Substack isn’t much of a threat
The past two years has seen many prominent reporters and commentators strike out on their own during a newsletter boom led by Substack. The Substack threat was the attractive economics of a low overhead publishing model powered by subscriptions would skim the top talent from publishers’ editorial ranks and weaken their products. In Sara’s view, this hasn’t happened – and is unlikely to be a major challenge to most publishers who adapt to give top performers better deals and more autonomy.
“A lot of newsrooms in the beginning of the Substack boom saw Substack as this great threat and it turns out it really was never a threat. To most newsrooms, it was a threat to this idea that get quality content from a news organization. You can still get quality content elsewhere, but it doesn't threaten newsrooms themselves. If there's a person who wants to have their own autonomy, their own voice, don't you want that person to go off and be independent rather than try to squeeze that person into your culture and your mission? The Substack model is doing a lot of good for traditional outlets. It's forcing them to figure out where to adjust to potentially give writers more money, more autonomy as the creator economy gives them a little bit more power. Certain personalities, people verticals are going independent and that's OK for us.”
Ad tech’s surprising boom
The demise of the advertising technology industry has been a losing bet for over two decades. The duopoly, privacy regulations, the demise of the third-party cookie all turned out to be more bark than bite, at least based on the steady march to the public markets by top players, the emergence of a big independent player in The Trade Desk and a buoyant digital ad market.
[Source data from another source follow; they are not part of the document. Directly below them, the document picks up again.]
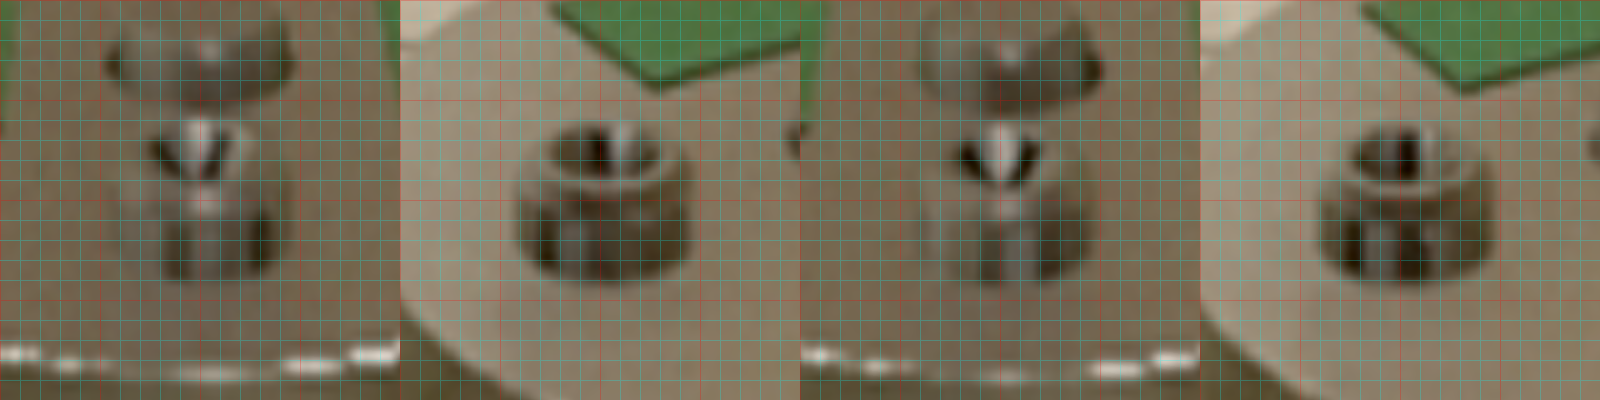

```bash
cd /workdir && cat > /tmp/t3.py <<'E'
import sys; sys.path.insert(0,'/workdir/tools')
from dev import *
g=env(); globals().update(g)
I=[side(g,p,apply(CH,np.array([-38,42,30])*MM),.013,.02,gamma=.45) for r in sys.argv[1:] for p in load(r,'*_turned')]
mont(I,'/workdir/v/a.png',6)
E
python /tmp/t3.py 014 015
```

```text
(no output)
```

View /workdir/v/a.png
“There was this doom and gloom about ad tech. The ad market is really hot and doing well, but also privacy concerns have changed. We’re not threatened by a national privacy law anymore. That seems just completely stalled for the next few years. You've got some state bills, but I think the whole ad industry is kind of coalesced around the lowest common denominator, which is the California CCPA. And so now that we know what we're working with from a regulatory perspective, there's a lot of optimism. The other piece is these little cottage industries that are popping up around the uncertainty of digital advertising. You're seeing these companies like DoubleVerify and Integral Ad Science go public because they're just verifying ads were run the right way. There wasn't an industry around ad verification. There wasn't ad tech specifically for smart TVs.”
Three predictions for 2022
Sara gave three developments to watch for over the course of the new year.
The development of niche audio apps, like what The New York Times is rolling out, aiming for a higher end of the podcast market.
Continues consolidation of entertainment programmers as the streaming wars enter a new phase.
The development of individual-based media brands in new lifestyle areas much like what’s taken place in sports.